O princípio do estado de inocência ou, como preferem, da presunção de inocência, previsto na Constituição Federal de 1988 (art. 5.º, LVII), determina, antes de a sentença condenatória transitar em julgado, a impossibilidade de se impor ao acusado de um crime qualquer medida de coação pessoal ao seu direito de liberdade, que se revista de característica de execução de pena. Proíbe-se a denominada “pena antecipada”, exceção às providências de natureza cautelar, como a prisão em flagrante, a preventiva e a temporária. Nesse sentido: TJSP, HC n. 79.434, RJTJSP 121/352.
Podem, assim, ser utilizados meios coativos contra o infrator penal, ainda que seja mero suspeito, durante a persecução punitiva, mesmo antes de ser instaurado inquérito policial. São legítimos, de modo que, enquanto não transitada em julgado a sentença condenatória, não podem ser tomadas contra o suspeito, indiciado ou réu medidas que seriam próprias da fase da execução, a não ser quando vinculadas à sua natureza cautelar, provisória e necessária. Por isso, dele decorrem outras regras, como: o sujeito só pode ser processado nas hipóteses previstas em lei; a cada um é assegurado o devido processo legal, obedecidos estritamente os ritos procedimentais; ninguém pode ser julgado sem citação regular; no terreno das provas, deve vigorar o brocardo in dubio pro reo; o fato que apresenta dúvida razoável quanto à sua ocorrência não pode ser considerado provado; não há presunção de dolo, de culpa ou de culpabilidade; por último, o réu tem direito a ver o seu caso julgado em um prazo razoável.
O princípio deve ser empregado com critério e equilíbrio, buscando-se uma justa posição entre o direito de punir do Estado e o direito penal público subjetivo de liberdade do cidadão. A medida a ser tomada precisa estar no meio-termo entre o respeito às garantias determinadas pela Constituição, como o devido processo legal, o contraditório, o princípio da dignidade, a plenitude de defesa etc., e a exigência da segurança social. Esta não pode sobrepor-se àquelas e vice-versa. O ponto de equilíbrio é aquele em que, resguardada a segurança social, a medida não se mostra injusta, cruel e desnecessária.
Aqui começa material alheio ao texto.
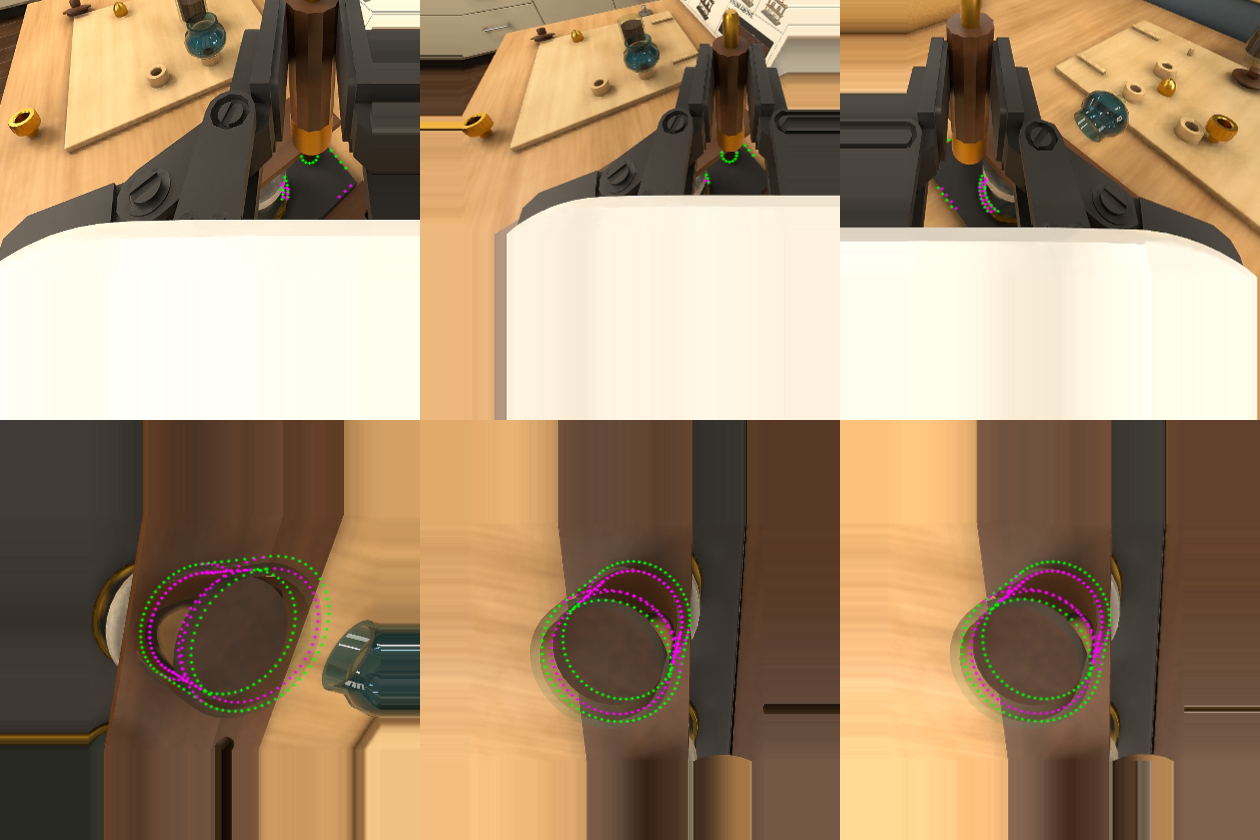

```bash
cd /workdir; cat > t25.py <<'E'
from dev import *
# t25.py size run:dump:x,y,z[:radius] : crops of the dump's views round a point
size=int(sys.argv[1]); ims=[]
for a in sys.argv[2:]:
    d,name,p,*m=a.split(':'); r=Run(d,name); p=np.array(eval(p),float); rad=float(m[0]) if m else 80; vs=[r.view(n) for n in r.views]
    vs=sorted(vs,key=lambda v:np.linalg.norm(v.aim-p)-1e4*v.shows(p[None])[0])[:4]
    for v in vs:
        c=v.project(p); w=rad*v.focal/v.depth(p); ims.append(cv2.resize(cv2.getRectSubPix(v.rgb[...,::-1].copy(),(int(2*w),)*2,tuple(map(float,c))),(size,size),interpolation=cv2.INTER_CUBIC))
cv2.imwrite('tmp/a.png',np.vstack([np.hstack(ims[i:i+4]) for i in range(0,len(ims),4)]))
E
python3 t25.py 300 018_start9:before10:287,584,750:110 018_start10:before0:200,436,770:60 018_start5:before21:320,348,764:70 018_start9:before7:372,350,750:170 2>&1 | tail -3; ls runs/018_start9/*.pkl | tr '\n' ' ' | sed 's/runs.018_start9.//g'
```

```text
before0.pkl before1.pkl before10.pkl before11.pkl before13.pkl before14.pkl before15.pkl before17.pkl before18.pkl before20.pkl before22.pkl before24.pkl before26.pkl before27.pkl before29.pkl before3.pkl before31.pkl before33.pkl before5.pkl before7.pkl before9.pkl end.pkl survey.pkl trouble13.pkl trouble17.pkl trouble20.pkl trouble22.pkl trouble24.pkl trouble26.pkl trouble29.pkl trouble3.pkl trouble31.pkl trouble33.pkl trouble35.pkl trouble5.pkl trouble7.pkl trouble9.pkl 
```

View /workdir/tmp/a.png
Estamos seguramente convencidos de que, mesmo que sejam providências de investigação, deve ser guardada a presunção de inocência. E não basta à autoridade afirmar que a determinação constitucional está sendo obedecida. Assim como à mulher de César não basta ser honesta, precisa parecer honesta, nos casos criminais não é suficiente que pareça que estão sendo obedecidas as regras da dignidade e da presunção de inocência do acusado: é necessário que isso esteja realmente ocorrendo.
Não é possível que, diante de provas ainda não submetidas ao contraditório, ainda que sejam consideradas firmes pela autoridade persecutória, o acusado seja exposto ao escárnio público como se já tivesse sofrido sentença condenatória. O mal é irreparável, mesmo que venha a ser absolvido.
Não estou defendendo uma Justiça Criminal frouxa nem suspeitos em face dos quais, não havendo provas seguras de inocência ou de autoria e materialidade, não foi escrita, ainda, sua verdadeira história. Incluo-me na totalidade dos brasileiros estarrecidos diante de crimes hediondos cometidos no cotidiano, causando intensa repulsa à consciência nacional.
A atuação da Justiça Criminal deve ser justa, severa, eficiente e responsável; que o criminoso, atendidas a gravidade do crime e sua culpabilidade, cumpra realmente a pena merecida.
Mas é preciso cautela. Não da boca para fora.